Poiché la finalità prioritaria perseguita dal legislatore è quella di far crescere l’occupazione, la disciplina del mercato del lavoro è oggi una parte fondamentale del sistema di protezione del lavoro. Si può, anzi, affermare che le politiche occupazionali finiscono con influenzare anche le misure relative alla disciplina del rapporto di lavoro e la legislazione in materia previdenziale.

Nell’immediato secondo dopoguerra, il collocamento dei lavoratori è stato regolato dalla legge 264 del 1949, che prevedeva il monopolio pubblico di tale funzione. Il collocamento pubblico si è, però, rivelato totalmente inefficiente e incapace di realizzare, e tantomeno di promuovere, l’incontro tra la domanda di lavoro da parte delle imprese e l’offerta di lavoro da parte di soggetti in cerca di impiego.

A partire dall’ultimo decennio del secolo scorso, si sono succeduti molteplici interventi, le cui linee di fondo sono state il decentramento delle competenze e il superamento del monopolio pubblico. In particolare, con la legge 469 del 1997, lo Stato ha conservato soltanto un ruolo generale di indirizzo, promozione e coordinamento, mentre alle Regioni e agli enti locali sono state conferite le funzioni e i compiti relativi al collocamento e alle politiche attive.

Inoltre, con la riforma del titolo V della Costituzione, alle Regioni è stata devoluta anche la potestà di legislazione concorrente in materia di “tutela e sicurezza del lavoro”, il cui nucleo centrale è rappresentato proprio dalla disciplina dei servizi per l’impiego, aprendo così nuovi spazi per gli interventi regionali sui mercati del lavoro locali. Il monopolio pubblico è venuto meno per effetto di due processi convergenti. Per un verso, sono stati eliminati i vincoli formali e burocratici che imponevano che l’incontro tra domanda e offerta di lavoro avvenisse necessariamente tramite istituzioni e procedure di natura pubblicistica.

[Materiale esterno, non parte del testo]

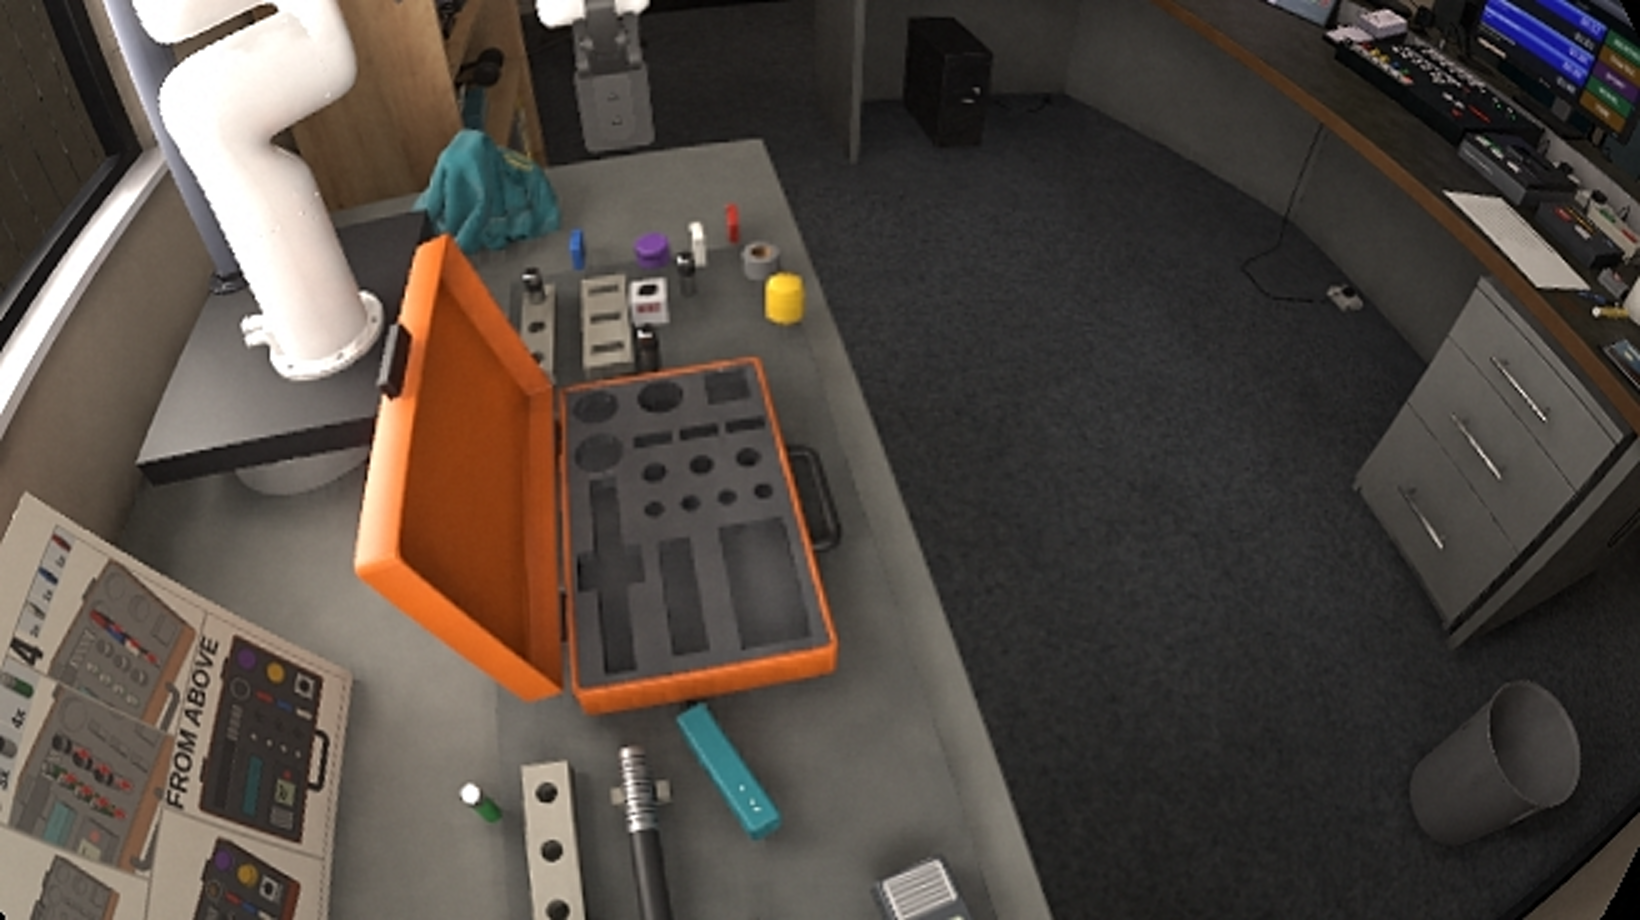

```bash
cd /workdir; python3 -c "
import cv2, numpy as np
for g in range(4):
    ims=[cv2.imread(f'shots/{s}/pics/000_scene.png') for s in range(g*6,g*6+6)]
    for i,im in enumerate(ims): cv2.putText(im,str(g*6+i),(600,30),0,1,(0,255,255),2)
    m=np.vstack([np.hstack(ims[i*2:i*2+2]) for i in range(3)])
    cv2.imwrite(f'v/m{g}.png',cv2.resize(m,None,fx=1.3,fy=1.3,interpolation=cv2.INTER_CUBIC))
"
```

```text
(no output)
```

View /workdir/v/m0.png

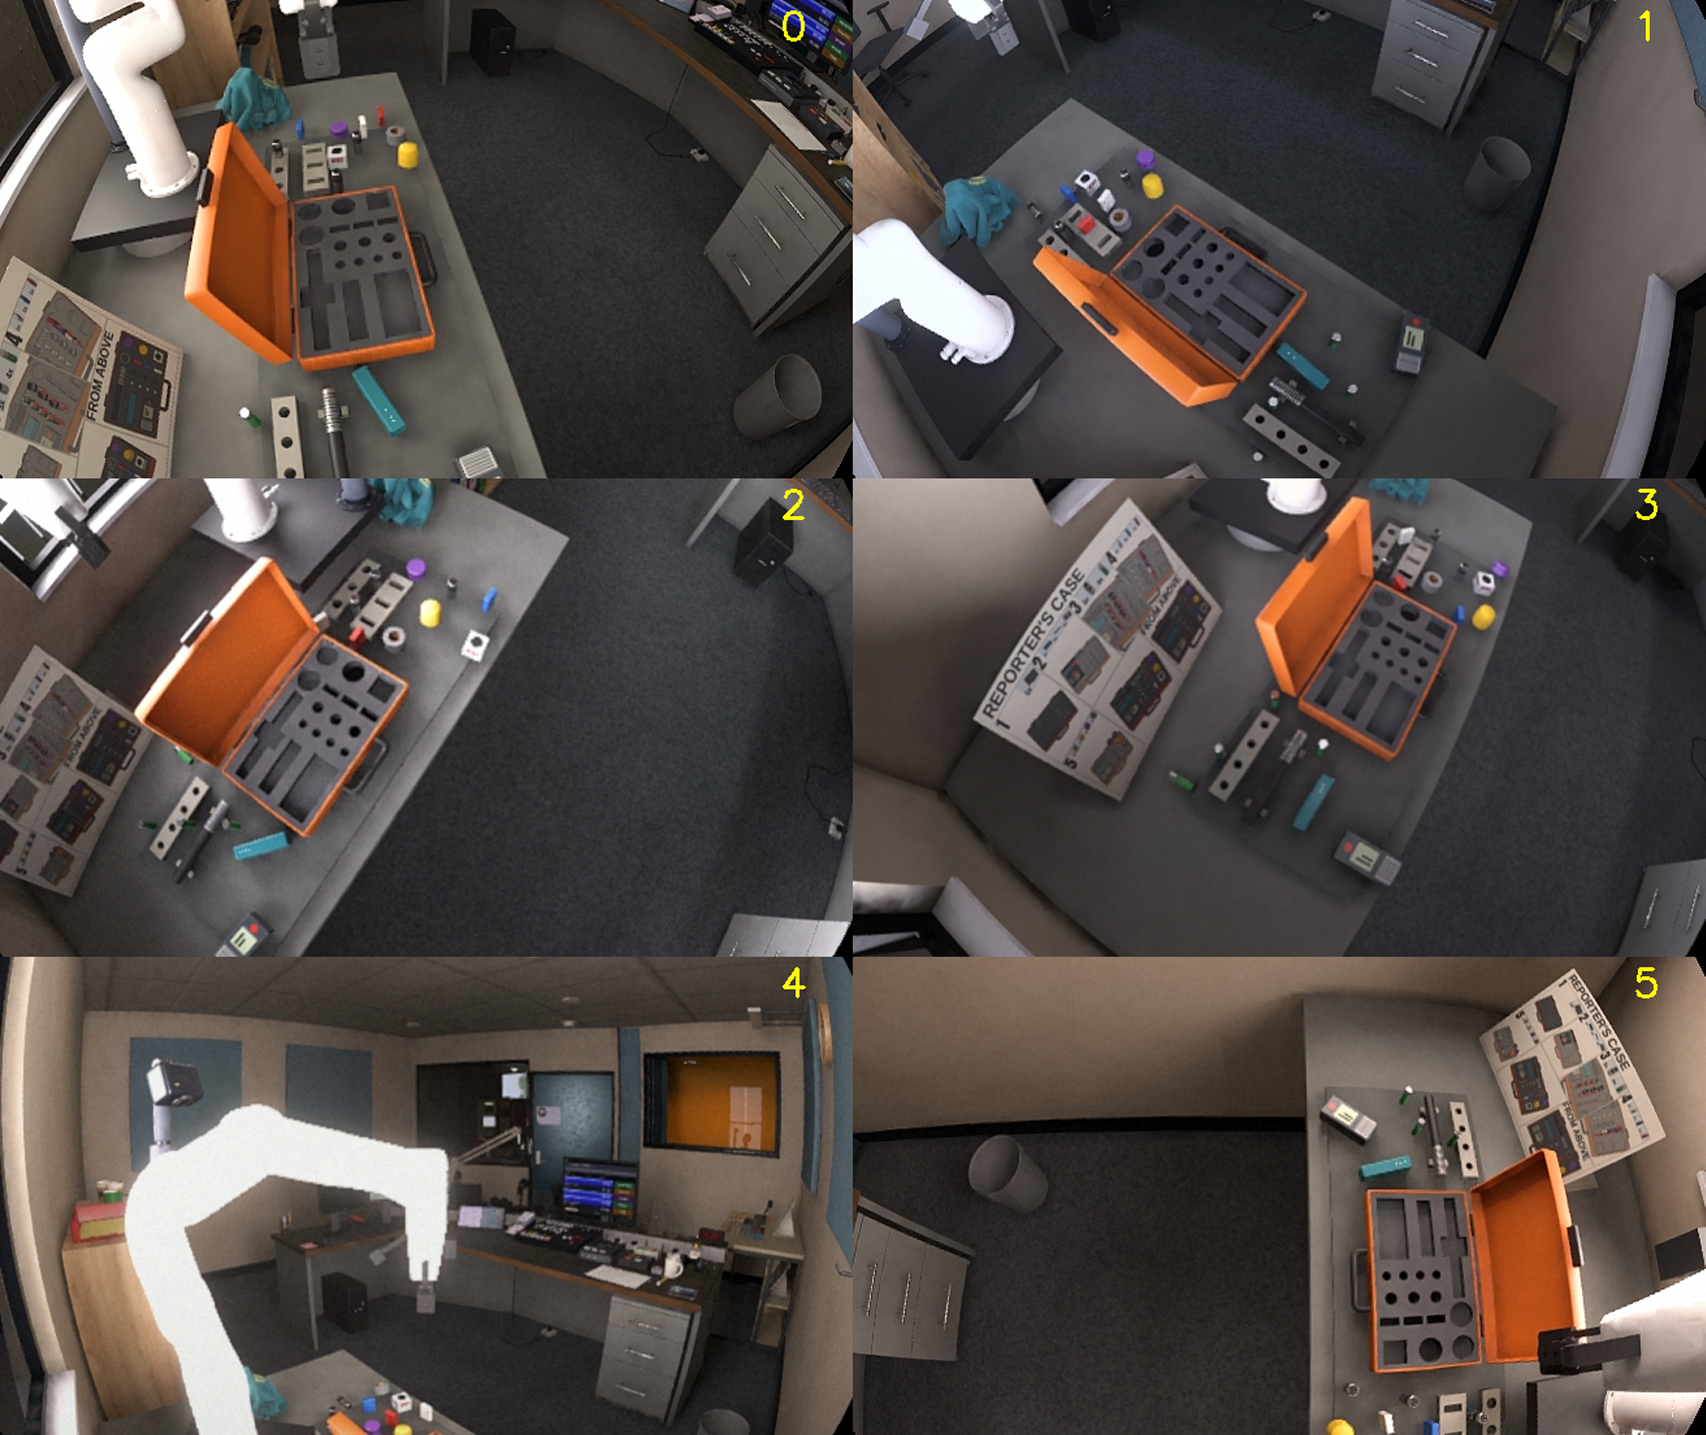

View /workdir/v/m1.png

Così, si è progressivamente affermato il principio della cd. “assunzione diretta”, in base al quale datore di lavoro e lavoratore sono liberi di stipulare il contratto di lavoro senza l’obbligo di farne richiesta agli uffici pubblici. Obblighi di natura formale sono stati conservati, o introdotti ex novo, esclusivamente allo scopo di acquisire le informazioni necessarie per assicurare il corretto funzionamento del mercato del lavoro.

In questa direzione, si collocano, in particolare: a) l’obbligo di comunicare al centro per l’impiego l’instaurazione di ogni rapporto di lavoro, di regola almeno 24 ore prima dell’inizio del rapporto stesso, precisando, tra l’altro, data di assunzione e tipologia contrattuale; b) l’obbligo del datore di lavoro di tenere un “libro unico del lavoro” nel quale devono essere inseriti i dati personali dei collaboratori. Per una ulteriore semplificazione degli adempimenti amministrativi, a decorrere dal 1 gennaio 2017, il libro unico del lavoro sarà tenuto in modalità telematica presso il Ministero del Lavoro.

Il legislatore nazionale ha previsto che, nella prospettiva del miglioramento dell’efficienza del sistema di collocamento, ad esso possano prendere parte anche soggetti privati. Precisamente, alle agenzie per il lavoro è consentito di svolgere attività di intermediazione, ricerca e selezione del personale, supporto alla ricollocazione professionale e somministrazione di lavoro (sia a tempo determinato, che a tempo indeterminato), fermo restando il divieto di percepire, per tali attività, compensi a carico del lavoratore. Poiché le attività di cui trattasi concorrono alla realizzazione di un “servizio pubblico”, la legge prevede regimi diversificati di “autorizzazione” o “accreditamento” per l’esercizio delle attività stesse sull’intero territorio nazionale, o anche limitatamente a singole regioni.

Inoltre, al fine di ampliare i fornitori dei servizi nel mercato del lavoro, sono stati previsti regimi agevolati di autorizzazione a favore di determinati soggetti, quali università, comuni, scuole, associazioni sindacali, enti bilaterali costituiti da queste ultime, i gestori di siti internet.